Step 2 — add ‘as of [month year]’ inline. Edit each unmarked claim. Use the format your voice prefers. Save. Bump dateModified.
Step 3 — bake the pattern into the style guide. Add to your writer-onboarding doc — “specific numerical claims should be date-stamped inline. Format: ‘as of [month year]’ or ’([month year])’.” Make it part of how your team writes by default.
Quarterly refresh. During the refresh cadence rhythm week-2 micro-edits, update the ‘as of’ dates on pages where the underlying number has been verified or refreshed. Pages with stale dates are worse than pages with no dates, because the staleness is now explicit.

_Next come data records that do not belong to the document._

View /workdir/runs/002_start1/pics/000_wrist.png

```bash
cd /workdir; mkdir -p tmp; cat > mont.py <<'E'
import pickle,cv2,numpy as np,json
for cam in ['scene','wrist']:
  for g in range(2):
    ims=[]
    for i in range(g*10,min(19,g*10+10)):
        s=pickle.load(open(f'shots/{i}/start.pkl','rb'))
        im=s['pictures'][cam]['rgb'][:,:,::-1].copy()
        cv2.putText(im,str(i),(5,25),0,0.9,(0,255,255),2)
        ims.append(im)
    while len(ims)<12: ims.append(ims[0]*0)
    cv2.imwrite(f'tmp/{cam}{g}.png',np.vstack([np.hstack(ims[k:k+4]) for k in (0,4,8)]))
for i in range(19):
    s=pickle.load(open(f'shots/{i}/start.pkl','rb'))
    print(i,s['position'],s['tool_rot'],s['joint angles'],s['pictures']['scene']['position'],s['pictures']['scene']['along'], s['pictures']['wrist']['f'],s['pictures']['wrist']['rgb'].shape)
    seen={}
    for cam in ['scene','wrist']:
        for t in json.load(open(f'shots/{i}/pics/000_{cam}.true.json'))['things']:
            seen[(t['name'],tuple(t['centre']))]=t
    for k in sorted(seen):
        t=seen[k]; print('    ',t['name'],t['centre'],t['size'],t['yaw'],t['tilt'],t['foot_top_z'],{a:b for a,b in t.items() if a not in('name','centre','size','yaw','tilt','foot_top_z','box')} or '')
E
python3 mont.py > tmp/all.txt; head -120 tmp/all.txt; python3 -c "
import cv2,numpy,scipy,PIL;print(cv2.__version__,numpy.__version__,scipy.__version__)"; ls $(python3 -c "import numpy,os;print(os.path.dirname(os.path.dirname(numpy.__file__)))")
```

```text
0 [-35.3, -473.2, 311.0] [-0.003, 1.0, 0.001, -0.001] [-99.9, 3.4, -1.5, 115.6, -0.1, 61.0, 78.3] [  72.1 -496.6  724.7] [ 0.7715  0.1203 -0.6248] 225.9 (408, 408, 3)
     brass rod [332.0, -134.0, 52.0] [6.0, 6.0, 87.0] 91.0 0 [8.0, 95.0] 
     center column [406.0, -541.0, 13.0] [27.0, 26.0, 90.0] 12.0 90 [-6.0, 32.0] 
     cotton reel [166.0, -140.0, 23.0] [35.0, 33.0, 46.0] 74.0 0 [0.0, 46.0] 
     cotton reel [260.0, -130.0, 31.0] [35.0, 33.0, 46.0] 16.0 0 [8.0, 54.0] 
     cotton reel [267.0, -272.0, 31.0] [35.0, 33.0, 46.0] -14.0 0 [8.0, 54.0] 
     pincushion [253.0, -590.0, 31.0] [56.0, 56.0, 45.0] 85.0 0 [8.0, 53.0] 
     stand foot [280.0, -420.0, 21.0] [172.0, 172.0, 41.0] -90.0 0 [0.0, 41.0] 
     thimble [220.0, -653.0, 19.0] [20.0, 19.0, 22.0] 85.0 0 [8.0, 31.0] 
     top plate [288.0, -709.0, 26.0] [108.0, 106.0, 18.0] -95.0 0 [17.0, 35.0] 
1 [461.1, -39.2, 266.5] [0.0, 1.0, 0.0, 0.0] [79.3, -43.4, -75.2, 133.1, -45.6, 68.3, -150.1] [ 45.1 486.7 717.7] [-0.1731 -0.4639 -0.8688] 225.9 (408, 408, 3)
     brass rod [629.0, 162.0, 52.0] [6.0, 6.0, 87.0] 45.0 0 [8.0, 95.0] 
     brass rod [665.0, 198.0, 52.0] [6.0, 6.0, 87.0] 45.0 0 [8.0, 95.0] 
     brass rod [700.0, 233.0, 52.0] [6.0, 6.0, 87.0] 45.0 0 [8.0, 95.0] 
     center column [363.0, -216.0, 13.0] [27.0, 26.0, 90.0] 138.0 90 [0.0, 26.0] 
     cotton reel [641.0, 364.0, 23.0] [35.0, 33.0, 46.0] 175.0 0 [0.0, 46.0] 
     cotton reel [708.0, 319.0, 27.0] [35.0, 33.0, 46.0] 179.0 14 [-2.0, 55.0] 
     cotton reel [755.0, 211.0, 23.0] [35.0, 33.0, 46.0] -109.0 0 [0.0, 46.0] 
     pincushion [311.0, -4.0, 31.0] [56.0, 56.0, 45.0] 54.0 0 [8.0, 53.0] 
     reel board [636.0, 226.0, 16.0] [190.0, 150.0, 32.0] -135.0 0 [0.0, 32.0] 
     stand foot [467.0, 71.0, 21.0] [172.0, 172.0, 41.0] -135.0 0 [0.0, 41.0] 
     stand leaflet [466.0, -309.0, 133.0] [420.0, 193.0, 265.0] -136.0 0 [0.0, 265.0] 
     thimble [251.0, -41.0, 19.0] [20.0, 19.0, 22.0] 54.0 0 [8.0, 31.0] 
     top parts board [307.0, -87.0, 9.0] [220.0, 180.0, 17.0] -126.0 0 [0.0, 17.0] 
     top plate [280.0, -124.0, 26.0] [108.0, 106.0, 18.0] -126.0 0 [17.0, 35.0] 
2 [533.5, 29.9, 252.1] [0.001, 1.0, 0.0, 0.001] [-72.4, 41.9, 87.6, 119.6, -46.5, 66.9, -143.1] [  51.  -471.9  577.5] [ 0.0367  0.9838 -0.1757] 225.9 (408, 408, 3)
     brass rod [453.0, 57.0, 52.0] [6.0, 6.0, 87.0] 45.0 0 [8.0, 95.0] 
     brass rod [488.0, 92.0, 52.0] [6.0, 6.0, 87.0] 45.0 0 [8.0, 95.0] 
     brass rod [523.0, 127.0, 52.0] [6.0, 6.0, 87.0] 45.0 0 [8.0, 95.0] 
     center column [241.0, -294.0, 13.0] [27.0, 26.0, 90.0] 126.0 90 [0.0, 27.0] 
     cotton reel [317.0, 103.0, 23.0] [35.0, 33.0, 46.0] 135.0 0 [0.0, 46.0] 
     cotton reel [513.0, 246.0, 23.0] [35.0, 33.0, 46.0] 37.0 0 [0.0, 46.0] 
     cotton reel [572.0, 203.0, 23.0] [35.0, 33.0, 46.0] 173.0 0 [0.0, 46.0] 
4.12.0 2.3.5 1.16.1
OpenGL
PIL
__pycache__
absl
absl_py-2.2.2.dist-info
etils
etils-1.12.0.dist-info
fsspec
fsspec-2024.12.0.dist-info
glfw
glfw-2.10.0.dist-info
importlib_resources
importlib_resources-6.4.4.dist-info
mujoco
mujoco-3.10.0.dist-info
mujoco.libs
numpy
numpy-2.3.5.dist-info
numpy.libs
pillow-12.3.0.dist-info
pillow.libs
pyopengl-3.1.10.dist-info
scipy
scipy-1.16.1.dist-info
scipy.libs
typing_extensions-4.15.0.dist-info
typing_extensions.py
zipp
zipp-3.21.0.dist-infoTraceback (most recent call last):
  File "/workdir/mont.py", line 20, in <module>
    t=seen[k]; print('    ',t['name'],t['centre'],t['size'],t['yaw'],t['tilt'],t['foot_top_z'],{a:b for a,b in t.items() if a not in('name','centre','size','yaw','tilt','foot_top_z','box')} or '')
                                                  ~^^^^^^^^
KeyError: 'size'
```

Pairing with the structural moves
The ‘as of’ pattern is one piece of the freshness toolkit, not all of it. It pairs with.
The ‘what changed’ block at the top of refreshed pages, covered in the refresh-cadence post.
Quick Facts table rows with explicit dates in cells — “Median citation half-life (May 2026): 18 days” beats the same row without the parenthetical.
Citation footnotes in long-form pieces that reference the source publication’s own date. The model preserves source dates as well as your own, so a footnote with “[Source: published April 2026]” inside it has the same protective effect.
The compound effect — a page with inline ‘as of’ phrases, dated Quick Facts cells, a ‘what changed’ block, and a recent dateModified consistently outlasts pages with one of those signals but not the rest. Each adds an independent signal. The retriever rewards the combination.
For the lowest-effort move with the largest measurable lift, ‘as of [month year]’ is hard to beat. Six characters. 30-45% half-life extension. The economics are unusual.